Great moments in PC gaming are bite-sized celebrations of some of our favorite gaming memories.


A cop and a man in a trenchcoat point guns at each other

(Image credit: Suspicious Developments)

Developer: Suspicious Developments
Year: 2013

Gunpoint is the first part of the “defenestration trilogy”, which is a trilogy in the same sense as Edgar Wright’s “Cornetto trilogy” of movies—Shaun of the Dead, Hot Fuzz, and The World’s End—which shared a few of the same creators and referenced Cornetto ice creams  but were otherwise unconnected. 

The defenestration trilogy consists of Gunpoint, Heat Signature, and Tactical Breach Wizards, three games by Suspicious Developments that all let you throw people out of windows, which is what defenestration means if you’re not up on your “terms popularized by Bohemian history (opens in new tab)“. (For shame.)
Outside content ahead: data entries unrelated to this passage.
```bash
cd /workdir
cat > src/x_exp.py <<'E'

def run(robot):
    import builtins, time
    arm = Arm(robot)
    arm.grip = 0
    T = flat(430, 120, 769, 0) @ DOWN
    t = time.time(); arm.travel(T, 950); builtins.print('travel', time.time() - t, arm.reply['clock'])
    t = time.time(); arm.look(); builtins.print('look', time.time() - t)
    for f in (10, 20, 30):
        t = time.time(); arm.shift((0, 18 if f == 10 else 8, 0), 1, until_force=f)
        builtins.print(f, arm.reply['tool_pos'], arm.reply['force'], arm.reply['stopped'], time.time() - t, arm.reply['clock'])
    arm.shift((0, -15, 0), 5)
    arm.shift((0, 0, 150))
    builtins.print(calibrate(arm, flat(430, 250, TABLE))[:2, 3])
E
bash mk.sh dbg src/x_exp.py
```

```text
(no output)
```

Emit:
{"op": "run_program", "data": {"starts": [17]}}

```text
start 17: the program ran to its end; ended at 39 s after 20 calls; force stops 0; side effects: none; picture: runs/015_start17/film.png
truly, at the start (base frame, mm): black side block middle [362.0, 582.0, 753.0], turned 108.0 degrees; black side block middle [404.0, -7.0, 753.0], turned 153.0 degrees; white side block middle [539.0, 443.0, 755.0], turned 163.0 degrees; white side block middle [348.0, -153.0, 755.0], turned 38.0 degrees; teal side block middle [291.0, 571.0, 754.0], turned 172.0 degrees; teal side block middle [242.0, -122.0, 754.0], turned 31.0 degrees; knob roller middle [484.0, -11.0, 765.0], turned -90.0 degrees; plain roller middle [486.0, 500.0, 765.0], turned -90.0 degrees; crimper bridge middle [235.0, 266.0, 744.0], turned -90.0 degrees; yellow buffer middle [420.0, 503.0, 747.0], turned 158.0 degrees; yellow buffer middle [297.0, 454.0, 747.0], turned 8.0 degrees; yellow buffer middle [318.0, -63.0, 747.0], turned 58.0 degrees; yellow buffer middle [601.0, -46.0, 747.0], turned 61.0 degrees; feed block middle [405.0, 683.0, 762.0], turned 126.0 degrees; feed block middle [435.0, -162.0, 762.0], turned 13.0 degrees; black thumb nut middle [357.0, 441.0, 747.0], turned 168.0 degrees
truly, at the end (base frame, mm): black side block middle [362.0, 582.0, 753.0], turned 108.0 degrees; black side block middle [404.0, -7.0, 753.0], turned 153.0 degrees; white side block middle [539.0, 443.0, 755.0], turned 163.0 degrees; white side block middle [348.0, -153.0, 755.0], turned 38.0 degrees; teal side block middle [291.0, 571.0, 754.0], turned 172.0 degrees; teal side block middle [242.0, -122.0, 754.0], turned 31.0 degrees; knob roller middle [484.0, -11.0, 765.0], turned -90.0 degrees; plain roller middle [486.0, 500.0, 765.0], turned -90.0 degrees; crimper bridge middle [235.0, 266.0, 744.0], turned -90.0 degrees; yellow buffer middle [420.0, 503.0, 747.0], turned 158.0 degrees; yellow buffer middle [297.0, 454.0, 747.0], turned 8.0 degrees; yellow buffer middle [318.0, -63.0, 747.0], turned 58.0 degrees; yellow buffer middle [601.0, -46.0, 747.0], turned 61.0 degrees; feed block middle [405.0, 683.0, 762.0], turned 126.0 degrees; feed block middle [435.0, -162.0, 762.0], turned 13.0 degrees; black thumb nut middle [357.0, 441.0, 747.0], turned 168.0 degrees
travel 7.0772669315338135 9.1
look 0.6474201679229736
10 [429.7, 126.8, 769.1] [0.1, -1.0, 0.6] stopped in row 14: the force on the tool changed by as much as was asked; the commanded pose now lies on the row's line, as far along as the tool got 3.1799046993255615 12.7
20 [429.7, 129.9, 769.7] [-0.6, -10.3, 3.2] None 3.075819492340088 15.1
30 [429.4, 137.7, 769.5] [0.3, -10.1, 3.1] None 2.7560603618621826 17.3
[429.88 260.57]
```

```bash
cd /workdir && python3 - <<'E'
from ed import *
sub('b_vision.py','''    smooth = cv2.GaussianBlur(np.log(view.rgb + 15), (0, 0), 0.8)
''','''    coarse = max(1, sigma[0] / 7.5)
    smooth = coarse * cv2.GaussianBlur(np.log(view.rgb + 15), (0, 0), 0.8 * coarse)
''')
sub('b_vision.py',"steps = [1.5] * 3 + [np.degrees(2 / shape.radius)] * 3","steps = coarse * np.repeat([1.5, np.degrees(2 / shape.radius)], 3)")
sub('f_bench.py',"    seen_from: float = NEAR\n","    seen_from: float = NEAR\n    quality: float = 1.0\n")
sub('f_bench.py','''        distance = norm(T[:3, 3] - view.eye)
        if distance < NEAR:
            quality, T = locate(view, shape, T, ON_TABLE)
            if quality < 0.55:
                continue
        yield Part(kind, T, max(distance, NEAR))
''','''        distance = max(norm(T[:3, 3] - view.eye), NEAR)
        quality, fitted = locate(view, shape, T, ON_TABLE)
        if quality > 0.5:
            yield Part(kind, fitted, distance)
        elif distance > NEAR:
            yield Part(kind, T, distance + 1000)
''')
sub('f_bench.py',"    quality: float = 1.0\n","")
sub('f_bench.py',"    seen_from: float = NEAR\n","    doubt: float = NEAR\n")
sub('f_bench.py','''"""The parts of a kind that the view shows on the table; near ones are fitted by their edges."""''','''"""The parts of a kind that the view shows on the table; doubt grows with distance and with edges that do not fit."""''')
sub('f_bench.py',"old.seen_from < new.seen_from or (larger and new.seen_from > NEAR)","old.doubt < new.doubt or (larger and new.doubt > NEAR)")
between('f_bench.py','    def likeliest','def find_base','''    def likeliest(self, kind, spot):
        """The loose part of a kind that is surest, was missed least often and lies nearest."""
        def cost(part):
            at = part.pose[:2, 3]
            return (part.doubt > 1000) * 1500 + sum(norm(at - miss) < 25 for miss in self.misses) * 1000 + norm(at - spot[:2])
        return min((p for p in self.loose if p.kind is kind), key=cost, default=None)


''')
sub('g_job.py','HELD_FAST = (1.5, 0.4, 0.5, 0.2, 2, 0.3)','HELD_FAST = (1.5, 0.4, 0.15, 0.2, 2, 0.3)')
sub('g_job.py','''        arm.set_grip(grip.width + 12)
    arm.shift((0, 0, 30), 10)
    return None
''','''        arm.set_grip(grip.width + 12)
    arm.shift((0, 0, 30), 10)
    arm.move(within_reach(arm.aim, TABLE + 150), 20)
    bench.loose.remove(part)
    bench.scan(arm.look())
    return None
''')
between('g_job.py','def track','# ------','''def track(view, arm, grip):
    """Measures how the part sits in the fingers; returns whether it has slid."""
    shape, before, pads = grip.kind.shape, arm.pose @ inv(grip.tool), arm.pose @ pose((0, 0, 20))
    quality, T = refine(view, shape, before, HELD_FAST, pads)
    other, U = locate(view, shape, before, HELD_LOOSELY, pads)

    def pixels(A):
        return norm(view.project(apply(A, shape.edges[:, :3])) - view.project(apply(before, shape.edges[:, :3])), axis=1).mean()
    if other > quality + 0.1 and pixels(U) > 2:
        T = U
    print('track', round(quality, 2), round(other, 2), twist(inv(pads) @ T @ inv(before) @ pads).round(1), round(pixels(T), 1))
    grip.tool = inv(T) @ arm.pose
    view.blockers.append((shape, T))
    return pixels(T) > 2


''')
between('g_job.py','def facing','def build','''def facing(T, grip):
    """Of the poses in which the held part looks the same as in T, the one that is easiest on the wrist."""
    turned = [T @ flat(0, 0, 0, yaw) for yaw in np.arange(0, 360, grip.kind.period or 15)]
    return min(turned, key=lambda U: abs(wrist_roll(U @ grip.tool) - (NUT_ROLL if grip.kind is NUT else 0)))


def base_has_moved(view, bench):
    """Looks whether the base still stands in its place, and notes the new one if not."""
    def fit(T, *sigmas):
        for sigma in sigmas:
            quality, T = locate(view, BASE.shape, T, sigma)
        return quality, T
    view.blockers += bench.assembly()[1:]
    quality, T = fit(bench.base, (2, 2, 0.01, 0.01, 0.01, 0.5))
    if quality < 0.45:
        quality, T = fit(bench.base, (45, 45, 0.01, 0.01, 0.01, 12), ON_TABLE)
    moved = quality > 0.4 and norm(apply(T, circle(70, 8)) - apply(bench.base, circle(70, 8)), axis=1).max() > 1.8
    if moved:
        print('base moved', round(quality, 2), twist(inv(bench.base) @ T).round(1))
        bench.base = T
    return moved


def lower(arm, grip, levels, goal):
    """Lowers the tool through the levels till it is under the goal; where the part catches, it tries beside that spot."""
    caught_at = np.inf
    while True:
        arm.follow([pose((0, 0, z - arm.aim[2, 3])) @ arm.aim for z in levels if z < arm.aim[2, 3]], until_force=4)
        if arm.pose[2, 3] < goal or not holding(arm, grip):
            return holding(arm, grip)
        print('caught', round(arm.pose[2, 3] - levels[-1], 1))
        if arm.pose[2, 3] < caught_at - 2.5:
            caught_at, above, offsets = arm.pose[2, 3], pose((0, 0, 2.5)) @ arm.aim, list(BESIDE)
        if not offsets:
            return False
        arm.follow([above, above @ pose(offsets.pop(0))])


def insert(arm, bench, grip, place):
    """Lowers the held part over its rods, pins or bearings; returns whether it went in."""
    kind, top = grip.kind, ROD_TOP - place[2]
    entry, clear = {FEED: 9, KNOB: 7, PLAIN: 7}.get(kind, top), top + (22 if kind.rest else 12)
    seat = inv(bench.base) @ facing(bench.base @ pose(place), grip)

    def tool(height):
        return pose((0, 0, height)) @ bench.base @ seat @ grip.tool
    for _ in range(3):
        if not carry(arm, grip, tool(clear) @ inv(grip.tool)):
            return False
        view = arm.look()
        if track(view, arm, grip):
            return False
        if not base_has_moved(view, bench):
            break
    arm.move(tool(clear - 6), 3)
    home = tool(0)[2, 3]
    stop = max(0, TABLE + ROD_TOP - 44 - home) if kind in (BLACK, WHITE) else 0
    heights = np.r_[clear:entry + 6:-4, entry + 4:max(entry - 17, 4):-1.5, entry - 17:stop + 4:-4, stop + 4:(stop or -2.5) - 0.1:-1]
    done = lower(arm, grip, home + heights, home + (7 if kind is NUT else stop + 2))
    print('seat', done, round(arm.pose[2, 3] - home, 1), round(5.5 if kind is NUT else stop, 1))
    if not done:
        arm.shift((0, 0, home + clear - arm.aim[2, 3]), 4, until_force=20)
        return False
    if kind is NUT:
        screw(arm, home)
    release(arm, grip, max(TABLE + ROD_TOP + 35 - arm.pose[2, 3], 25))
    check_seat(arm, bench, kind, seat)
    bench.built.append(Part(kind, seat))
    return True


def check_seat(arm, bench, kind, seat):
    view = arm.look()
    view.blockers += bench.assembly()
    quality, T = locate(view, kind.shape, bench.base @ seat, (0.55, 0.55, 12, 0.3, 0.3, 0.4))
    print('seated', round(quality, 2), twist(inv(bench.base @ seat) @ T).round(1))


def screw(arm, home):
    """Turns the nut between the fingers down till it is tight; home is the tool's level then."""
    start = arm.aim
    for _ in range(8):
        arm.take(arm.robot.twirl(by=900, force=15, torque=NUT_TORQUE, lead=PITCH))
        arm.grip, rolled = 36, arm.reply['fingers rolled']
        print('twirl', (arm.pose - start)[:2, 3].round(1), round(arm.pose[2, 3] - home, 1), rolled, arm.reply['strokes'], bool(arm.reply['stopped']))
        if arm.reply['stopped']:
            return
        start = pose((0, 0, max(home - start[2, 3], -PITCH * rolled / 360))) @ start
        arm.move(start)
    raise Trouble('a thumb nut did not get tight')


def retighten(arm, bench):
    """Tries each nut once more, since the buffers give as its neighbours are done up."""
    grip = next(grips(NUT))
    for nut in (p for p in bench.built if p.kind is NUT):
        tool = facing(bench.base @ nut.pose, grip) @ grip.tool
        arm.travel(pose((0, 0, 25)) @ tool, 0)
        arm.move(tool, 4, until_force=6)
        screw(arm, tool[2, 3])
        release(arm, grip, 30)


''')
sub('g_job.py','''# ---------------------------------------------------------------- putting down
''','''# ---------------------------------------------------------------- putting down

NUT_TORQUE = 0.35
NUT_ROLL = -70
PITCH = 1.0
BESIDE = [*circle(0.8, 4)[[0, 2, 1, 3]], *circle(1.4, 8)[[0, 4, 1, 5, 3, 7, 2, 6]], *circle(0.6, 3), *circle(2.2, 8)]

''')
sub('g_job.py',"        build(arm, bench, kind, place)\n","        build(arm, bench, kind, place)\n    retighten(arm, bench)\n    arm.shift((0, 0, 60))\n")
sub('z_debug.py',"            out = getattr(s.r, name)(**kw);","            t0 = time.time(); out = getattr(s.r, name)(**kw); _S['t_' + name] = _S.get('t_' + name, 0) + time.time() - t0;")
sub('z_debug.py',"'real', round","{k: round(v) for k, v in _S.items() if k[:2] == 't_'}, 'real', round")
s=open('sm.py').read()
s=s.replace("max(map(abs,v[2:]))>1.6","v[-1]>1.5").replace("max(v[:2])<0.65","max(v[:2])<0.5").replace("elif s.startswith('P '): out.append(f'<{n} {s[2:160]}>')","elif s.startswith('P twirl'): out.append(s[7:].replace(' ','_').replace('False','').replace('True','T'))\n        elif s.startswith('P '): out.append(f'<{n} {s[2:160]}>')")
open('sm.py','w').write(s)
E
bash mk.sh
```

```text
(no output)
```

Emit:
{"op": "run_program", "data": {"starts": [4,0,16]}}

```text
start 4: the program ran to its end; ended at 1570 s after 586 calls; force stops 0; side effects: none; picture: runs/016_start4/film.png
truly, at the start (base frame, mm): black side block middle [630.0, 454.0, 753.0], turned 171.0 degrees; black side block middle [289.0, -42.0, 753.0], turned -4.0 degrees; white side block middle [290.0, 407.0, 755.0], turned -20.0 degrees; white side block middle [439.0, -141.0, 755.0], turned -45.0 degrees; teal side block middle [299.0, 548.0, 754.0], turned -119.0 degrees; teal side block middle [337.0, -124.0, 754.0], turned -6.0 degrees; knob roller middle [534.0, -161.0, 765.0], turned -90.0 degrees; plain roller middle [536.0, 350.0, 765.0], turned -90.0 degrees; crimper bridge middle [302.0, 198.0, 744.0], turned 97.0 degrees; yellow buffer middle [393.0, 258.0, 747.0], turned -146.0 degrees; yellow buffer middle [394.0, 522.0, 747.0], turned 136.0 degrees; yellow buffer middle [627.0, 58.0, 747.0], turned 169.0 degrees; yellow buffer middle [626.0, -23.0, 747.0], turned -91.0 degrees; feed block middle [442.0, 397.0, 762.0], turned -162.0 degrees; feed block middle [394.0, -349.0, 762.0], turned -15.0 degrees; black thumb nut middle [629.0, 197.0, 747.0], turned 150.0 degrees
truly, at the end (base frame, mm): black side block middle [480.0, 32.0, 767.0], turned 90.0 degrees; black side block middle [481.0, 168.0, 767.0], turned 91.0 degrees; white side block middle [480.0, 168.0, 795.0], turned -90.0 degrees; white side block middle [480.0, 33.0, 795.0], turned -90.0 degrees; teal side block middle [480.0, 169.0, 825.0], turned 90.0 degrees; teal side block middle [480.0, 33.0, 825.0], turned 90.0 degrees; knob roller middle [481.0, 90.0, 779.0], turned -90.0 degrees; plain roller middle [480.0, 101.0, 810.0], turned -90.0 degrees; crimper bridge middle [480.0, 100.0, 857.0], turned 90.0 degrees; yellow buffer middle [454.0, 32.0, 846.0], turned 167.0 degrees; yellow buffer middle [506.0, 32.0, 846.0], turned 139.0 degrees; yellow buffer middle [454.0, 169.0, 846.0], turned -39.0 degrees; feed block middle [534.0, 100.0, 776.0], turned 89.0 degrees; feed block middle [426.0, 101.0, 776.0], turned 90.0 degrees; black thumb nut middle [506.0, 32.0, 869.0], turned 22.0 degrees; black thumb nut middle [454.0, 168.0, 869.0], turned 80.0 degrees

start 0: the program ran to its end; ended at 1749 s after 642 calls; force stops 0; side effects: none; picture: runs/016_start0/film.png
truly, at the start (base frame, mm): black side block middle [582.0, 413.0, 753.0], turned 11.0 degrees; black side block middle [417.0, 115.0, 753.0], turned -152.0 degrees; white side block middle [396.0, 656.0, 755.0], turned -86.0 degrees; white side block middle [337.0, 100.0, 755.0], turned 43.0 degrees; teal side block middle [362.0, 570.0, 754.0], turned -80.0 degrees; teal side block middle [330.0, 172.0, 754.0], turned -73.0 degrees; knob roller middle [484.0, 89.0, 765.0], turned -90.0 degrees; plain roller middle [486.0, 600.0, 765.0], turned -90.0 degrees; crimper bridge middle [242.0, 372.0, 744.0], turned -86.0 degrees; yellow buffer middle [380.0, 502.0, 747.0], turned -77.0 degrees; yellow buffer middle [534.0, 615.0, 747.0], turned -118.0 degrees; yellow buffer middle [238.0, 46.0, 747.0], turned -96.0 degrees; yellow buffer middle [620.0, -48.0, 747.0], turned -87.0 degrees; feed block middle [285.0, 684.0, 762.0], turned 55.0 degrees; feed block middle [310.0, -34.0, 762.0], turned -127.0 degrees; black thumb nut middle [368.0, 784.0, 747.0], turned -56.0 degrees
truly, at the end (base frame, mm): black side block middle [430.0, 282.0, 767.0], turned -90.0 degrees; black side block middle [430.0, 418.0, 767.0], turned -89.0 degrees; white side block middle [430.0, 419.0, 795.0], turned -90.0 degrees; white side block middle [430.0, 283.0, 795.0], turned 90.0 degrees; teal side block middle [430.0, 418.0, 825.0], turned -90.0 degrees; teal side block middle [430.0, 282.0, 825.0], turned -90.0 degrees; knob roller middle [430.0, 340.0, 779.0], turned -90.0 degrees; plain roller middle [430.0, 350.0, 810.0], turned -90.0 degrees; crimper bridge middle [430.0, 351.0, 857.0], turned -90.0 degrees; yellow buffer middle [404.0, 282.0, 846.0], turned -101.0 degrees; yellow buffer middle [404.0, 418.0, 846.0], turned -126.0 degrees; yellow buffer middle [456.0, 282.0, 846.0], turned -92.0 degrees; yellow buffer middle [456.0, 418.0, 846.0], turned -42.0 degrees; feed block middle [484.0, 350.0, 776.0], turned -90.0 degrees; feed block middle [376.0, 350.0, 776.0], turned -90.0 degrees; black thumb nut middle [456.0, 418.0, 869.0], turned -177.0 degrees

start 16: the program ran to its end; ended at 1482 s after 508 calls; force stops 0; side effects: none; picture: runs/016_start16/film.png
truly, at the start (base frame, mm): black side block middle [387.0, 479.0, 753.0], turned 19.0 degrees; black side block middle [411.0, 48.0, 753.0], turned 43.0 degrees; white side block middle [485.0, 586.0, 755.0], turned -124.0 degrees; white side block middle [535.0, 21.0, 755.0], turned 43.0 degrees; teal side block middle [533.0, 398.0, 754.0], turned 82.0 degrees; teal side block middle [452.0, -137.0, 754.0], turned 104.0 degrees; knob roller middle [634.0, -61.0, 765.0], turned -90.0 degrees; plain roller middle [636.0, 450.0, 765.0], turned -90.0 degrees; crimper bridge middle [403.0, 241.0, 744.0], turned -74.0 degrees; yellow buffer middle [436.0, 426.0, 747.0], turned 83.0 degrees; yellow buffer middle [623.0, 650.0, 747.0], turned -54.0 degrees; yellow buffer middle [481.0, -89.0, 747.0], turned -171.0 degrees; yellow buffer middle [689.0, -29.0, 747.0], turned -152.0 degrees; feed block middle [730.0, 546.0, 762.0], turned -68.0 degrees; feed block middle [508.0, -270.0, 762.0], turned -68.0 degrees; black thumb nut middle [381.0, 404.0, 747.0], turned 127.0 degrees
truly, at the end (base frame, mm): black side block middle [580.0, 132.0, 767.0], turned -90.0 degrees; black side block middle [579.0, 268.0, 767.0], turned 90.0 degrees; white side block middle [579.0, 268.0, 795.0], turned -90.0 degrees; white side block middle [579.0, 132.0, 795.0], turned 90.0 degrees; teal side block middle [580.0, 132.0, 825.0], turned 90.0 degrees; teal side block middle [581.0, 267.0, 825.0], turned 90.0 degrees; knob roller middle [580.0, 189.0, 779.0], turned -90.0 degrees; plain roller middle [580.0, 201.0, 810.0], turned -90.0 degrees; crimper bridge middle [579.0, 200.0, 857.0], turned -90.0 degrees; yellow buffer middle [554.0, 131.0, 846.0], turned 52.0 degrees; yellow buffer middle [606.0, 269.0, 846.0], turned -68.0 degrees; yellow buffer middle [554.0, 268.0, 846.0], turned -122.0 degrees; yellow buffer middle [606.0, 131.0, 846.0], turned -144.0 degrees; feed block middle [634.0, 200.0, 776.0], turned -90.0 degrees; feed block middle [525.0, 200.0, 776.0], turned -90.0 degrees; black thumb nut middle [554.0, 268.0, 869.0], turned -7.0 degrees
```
In Gunpoint, a 2D stealth game, you’ve got a pair of Bullfrog brand hypertrousers that let you leap incredible distances. As you work your way through this game of cybercorporate espionage, taking each level apart like a biology-class frog, you collect more gadgets and upgrades. They include a Crosslink hacking tool that lets you rewire and reconnect devices, and a Dropshot trenchcoat that muffles the sound of your landing as you inevitably fall from a great height thanks to those Bullfrog hypertrousers. You can also buy a handgun. It’s called the Resolver. It’s just a gun.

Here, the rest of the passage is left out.